Transformation of Japonica Rice with JcZFP8 and the Bacterial Glycolate Catabolic Pathway to Increase Yield (Research Proposal Sample)
The experiment is divided into two parts. The first part involves the cloning of the gene JcZFP8 from Jatropha (J) curcas into the expression vector with a specific promoter and a selectable marker.
The second part of the study deals with the addition of the bacterial glycolate catabolic pathway into three expression vectors which are then transformed into Japonica rice using the agrobacterium mediated transformation using the floral dip method.
BTH 3820 Plant Biotechnology
Plant Biotech Grant Proposal
Name: KANWAL KHALID
Student ID: 27510980
Course ID: Bachelor of Science, S2000
Transformation of Japonica Rice with JcZFP8 and the Bacterial Glycolate Catabolic Pathway to Increase Yield
Introduction
Cereal crops are associated with a global agricultural production of greater than 60%; rice, wheat and maize have high significance has cereal crops (Harlan 1995, pp. 30-31). As much as 500 million tons are made globally and the daily per capita usage is approximately as much as 1.5 kg A significant portion of cultivated rice is utilized by the human population; a significant portion rely on rice for 50% of their caloric intake Thus, rice is an overwhelmingly important crop and is consumed in large amounts in many Asian counties such as China, Japan, Korea, Taiwan and Indonesia, forming an important component of the diet (Goff et al. 2002).
In many of these Asian countries as well as some African countries where rice is consumed, the population has been increasing rapidly. The improvements in rice yields resulting from the Green Revolution have been useful. However, in light of the sharp population increase from the 1960s to the present time in Eastern Asia (Fig. 1) as well as the United Nations claim that the world population is expanding and will rise to 8 billion by the next 6 years, there is a need for useful application to increase the yield of food crops to accommodate for the dietary and nutritional needs of the growing population.
Figure 1. Graph showing the population increase in Eastern Asia from the Green Revolution (1960s) to the present time (2018)

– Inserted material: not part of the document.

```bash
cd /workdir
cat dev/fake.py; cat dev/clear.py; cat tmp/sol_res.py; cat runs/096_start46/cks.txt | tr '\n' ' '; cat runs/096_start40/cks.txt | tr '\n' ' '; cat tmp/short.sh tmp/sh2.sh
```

Thus, there has been a large increase in population while the arable land has not undergone the same increase. Consequently, there is a severe danger that present food production techniques will soon not be able to provide for the needs of the growing population. Moreover, there is a continuous threat to food production by changing environmental conditions (Lobell & Gourdji 2012). Innovative biotechnology techniques and genetic crop engineering provide promising results by improving yields to provide for the needs of the growing population in light of drastic changes in environmental conditions (Long, Marshall-Colon & Zhu 2015).
Rice was first grown as a food crop about 10, 000 years ago. Ever since then, there have been continual efforts to improve rice by introduction of beneficial alleles by crossing parent varieties with desired characteristics resulting in rice that have the beneficial phenotype. This form of crossing based on Mendelian genetics was widely implemented in the last century. However, while the phenotypes of the rice produced can be controlled to a degree, the molecular and cellular pathways which govern the genetics of the desired trait are not appreciated (Yamamoto, Yonemaru & Yano 2009).
The general plant structure and its leaf characteristics are significant traits that dictate that amount of light received that can be used for photosynthetic activity; The photosynthetic efficiency of the plant is highly dependent upon its growth and can specify crop yield. Thus, the focus on improving developmental features is the key to advancing crop yield and its nutritional value.
The Green Revolution of the 1960s shed light on the increased yield resulting from crossing two dwarf varieties; lowering plant height would lead to decreased lodging and an increase in the tillers produced. This would directly lead to an increase in yield and increased tillers would result in a greater surface area for photosynthesis to occur. Consequently, greater food production occurs, and a larger quantity is transported from the source and sink (Mathan, Bhattacharya & Ranjan 2016).